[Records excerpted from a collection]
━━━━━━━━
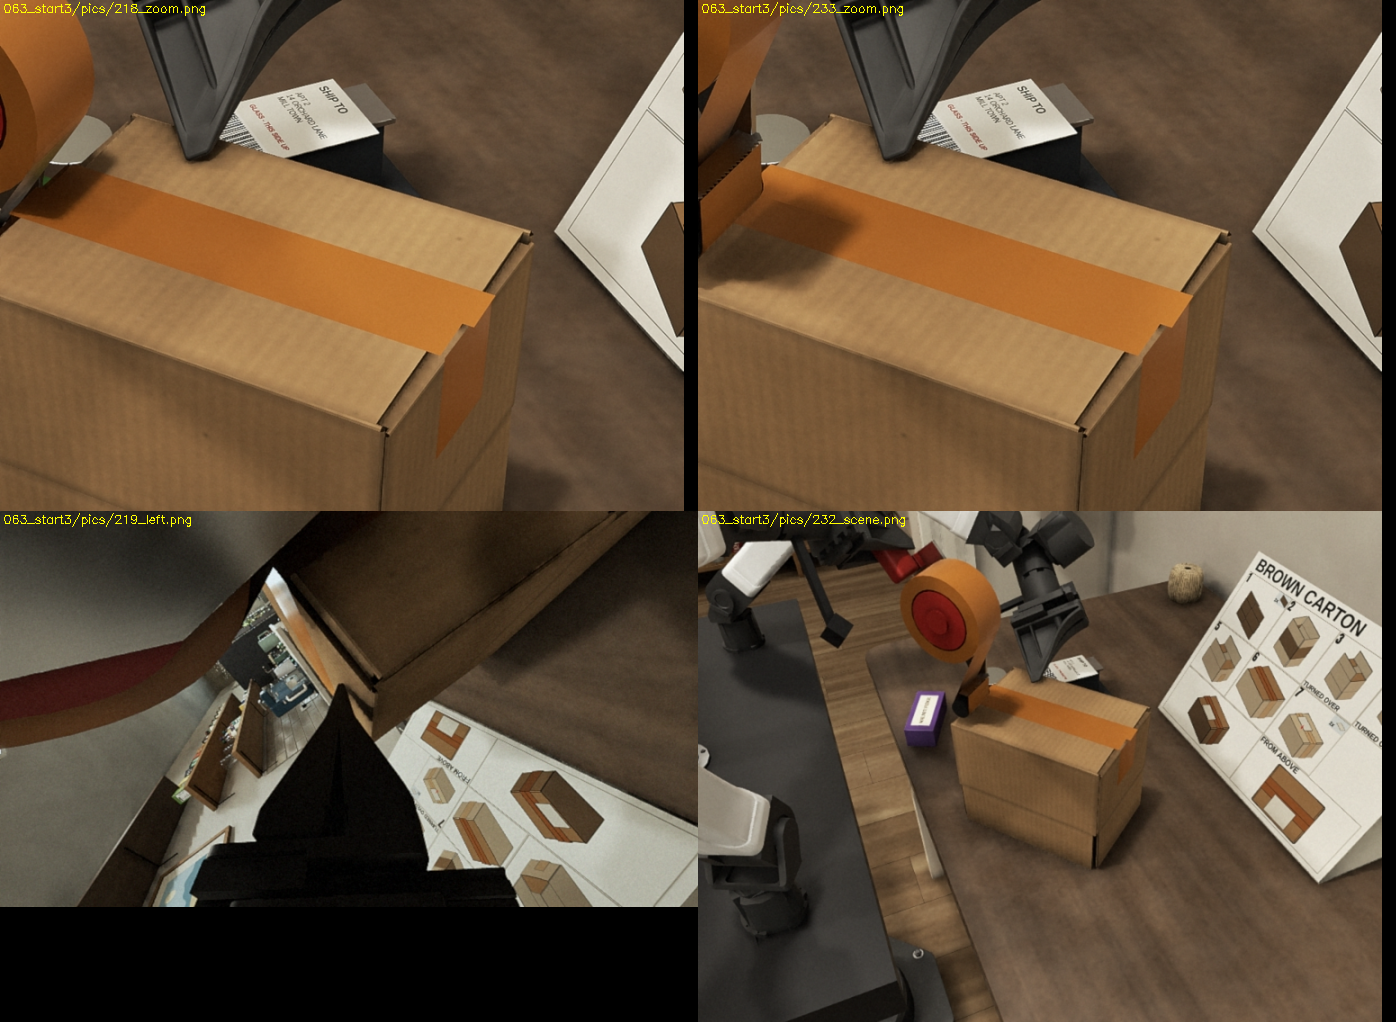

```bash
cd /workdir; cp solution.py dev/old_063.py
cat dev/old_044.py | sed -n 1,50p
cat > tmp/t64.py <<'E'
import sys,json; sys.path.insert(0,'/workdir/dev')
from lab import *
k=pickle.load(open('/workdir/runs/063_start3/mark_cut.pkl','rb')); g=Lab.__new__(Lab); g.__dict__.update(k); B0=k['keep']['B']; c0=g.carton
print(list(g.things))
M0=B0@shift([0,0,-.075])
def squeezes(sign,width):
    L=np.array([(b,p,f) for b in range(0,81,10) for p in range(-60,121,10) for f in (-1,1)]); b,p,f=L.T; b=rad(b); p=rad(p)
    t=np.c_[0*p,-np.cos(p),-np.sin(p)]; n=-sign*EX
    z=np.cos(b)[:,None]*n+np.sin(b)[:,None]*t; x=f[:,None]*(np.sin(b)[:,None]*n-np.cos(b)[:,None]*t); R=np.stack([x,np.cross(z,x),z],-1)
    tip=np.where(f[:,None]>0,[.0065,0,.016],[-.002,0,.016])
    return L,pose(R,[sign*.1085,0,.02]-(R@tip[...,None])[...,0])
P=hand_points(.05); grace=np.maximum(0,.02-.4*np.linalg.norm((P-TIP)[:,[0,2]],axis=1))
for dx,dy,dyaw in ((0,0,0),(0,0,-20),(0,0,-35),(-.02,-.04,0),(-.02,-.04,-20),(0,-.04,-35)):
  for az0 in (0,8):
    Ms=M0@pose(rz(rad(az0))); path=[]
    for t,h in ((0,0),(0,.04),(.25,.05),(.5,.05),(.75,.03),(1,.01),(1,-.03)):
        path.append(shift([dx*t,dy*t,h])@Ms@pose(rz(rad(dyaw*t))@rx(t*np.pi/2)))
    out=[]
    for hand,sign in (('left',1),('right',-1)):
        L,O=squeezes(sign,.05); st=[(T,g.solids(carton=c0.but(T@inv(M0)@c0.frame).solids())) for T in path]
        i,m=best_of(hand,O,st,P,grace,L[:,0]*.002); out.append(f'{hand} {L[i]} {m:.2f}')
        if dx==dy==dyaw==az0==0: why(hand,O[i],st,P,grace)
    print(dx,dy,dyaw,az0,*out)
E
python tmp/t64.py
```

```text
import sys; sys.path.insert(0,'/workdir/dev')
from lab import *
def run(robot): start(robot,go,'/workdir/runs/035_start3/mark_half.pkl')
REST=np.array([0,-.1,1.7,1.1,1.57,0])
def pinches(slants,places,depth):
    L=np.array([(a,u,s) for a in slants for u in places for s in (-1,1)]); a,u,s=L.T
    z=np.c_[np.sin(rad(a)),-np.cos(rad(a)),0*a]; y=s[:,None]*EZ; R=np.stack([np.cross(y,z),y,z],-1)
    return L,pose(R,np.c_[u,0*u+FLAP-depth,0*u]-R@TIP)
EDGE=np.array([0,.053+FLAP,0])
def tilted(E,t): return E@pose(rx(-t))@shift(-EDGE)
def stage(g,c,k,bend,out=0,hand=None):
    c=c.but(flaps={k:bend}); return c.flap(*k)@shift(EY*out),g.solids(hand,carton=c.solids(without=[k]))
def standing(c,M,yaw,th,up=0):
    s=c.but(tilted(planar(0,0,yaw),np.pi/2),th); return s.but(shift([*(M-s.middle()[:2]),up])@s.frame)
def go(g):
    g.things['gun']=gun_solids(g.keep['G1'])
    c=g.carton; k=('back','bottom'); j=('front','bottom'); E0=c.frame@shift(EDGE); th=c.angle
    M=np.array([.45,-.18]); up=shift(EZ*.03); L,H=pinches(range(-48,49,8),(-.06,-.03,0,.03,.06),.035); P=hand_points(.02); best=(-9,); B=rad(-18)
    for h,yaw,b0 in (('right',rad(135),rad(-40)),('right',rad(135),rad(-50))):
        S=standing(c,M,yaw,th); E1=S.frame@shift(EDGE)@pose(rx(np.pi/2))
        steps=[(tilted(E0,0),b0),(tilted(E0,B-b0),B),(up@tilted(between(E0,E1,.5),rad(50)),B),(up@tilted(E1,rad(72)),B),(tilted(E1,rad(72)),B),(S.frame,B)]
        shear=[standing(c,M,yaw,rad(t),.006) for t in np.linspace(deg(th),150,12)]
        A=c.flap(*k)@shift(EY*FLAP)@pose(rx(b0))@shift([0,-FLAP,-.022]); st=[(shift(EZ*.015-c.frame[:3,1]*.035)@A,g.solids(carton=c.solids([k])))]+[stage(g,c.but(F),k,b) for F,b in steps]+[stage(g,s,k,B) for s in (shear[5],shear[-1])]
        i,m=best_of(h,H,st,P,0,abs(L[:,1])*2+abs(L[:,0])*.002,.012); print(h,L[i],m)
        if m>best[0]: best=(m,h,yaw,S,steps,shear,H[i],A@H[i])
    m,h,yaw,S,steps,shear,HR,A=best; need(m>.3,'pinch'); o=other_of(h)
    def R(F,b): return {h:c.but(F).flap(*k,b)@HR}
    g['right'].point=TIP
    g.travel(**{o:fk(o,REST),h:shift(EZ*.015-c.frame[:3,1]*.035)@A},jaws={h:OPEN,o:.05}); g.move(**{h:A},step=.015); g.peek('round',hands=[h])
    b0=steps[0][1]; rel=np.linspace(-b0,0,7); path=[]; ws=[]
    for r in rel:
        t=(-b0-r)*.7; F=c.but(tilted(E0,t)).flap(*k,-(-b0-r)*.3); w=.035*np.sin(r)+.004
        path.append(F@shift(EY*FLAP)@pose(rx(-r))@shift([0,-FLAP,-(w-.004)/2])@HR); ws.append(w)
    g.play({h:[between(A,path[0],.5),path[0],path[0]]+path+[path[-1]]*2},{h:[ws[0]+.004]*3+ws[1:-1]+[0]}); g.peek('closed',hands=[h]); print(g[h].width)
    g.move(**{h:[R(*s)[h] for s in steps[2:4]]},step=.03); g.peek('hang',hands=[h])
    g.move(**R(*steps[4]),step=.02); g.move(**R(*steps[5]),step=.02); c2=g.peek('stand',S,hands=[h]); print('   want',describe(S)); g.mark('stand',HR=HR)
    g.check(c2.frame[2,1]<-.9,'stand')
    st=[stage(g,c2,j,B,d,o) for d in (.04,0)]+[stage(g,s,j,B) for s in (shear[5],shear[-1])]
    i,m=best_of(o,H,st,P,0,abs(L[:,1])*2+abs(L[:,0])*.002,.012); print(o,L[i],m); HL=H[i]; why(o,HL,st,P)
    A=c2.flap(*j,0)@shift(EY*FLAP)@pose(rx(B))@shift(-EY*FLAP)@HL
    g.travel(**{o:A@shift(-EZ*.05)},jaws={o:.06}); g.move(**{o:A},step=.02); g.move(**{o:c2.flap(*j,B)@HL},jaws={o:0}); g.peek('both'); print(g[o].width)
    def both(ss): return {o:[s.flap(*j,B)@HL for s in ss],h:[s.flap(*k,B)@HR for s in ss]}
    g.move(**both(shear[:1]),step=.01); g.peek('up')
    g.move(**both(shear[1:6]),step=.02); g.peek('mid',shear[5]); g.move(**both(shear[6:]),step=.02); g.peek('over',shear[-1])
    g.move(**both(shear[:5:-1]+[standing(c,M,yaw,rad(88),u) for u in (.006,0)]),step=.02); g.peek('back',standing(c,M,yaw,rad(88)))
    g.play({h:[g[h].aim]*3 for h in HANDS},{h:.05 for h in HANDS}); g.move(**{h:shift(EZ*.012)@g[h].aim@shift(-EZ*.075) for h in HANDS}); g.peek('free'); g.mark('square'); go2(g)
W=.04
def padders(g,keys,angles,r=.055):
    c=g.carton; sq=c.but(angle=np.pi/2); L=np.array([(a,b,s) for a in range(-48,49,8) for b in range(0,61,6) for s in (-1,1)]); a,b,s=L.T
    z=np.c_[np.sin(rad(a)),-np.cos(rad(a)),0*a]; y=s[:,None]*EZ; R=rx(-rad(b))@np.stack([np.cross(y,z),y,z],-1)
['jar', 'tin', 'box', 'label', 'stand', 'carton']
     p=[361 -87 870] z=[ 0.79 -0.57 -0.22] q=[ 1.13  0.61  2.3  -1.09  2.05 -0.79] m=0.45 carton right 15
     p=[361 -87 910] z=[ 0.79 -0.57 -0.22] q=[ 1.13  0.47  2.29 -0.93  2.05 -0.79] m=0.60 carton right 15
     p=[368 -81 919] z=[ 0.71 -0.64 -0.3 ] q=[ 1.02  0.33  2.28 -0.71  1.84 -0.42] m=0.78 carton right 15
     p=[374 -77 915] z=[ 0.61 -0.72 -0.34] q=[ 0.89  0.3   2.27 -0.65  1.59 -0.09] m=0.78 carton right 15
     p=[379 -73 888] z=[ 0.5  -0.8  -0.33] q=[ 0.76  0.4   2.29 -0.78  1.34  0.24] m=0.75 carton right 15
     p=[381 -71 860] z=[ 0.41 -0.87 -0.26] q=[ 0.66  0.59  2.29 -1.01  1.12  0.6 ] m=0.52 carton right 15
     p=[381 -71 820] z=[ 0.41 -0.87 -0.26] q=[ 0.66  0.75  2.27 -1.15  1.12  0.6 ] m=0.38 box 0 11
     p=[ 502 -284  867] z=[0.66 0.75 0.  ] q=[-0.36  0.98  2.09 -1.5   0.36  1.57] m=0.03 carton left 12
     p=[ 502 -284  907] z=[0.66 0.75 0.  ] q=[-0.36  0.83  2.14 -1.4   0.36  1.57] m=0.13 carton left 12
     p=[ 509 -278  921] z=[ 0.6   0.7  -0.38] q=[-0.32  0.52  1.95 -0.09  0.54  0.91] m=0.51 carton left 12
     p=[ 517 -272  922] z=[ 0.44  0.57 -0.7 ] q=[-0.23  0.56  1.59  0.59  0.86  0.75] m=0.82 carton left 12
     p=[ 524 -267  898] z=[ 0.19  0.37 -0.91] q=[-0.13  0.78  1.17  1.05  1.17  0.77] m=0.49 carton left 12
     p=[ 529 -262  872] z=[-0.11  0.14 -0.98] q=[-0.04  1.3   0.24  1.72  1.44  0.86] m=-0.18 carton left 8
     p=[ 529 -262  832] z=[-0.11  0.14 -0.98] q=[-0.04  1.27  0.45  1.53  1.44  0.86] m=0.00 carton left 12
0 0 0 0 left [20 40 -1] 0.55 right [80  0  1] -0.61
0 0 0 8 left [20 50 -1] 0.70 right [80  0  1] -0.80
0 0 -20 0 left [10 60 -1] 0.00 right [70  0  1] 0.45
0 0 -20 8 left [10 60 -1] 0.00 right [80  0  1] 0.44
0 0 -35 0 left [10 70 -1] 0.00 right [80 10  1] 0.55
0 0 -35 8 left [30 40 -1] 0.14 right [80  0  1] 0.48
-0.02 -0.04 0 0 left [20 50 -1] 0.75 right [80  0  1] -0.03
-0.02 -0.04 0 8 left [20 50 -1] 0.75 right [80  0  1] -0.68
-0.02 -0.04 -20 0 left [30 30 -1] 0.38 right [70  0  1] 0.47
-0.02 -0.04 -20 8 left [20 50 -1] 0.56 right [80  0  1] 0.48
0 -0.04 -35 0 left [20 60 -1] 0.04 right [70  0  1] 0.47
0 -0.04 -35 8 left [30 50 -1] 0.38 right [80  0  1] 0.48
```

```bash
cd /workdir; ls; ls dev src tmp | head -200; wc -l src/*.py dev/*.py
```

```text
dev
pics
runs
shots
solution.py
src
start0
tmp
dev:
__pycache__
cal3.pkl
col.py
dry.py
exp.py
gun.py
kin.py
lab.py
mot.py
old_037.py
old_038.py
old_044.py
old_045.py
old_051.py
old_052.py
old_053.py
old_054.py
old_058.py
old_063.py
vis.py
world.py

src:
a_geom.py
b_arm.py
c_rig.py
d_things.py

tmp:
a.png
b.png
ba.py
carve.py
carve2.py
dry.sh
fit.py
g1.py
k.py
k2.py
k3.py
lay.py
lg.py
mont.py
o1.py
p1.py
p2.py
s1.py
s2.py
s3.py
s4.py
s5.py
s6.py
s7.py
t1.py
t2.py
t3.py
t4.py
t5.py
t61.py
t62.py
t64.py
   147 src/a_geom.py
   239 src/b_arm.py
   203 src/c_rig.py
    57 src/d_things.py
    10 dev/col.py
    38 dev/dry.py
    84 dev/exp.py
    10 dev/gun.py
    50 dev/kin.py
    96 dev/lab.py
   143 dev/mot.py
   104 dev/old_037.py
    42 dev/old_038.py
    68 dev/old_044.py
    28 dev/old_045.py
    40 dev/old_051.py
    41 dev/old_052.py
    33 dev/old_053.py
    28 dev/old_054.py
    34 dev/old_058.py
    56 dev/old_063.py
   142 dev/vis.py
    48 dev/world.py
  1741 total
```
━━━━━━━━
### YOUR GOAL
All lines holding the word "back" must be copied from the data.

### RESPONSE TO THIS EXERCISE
    c=g.carton; k=('back','bottom'); j=('front','bottom'); E0=c.frame@shift(EDGE); th=c.angle
    g.move(**both(shear[:5:-1]+[standing(c,M,yaw,rad(88),u) for u in (.006,0)]),step=.02); g.peek('back',standing(c,M,yaw,rad(88)))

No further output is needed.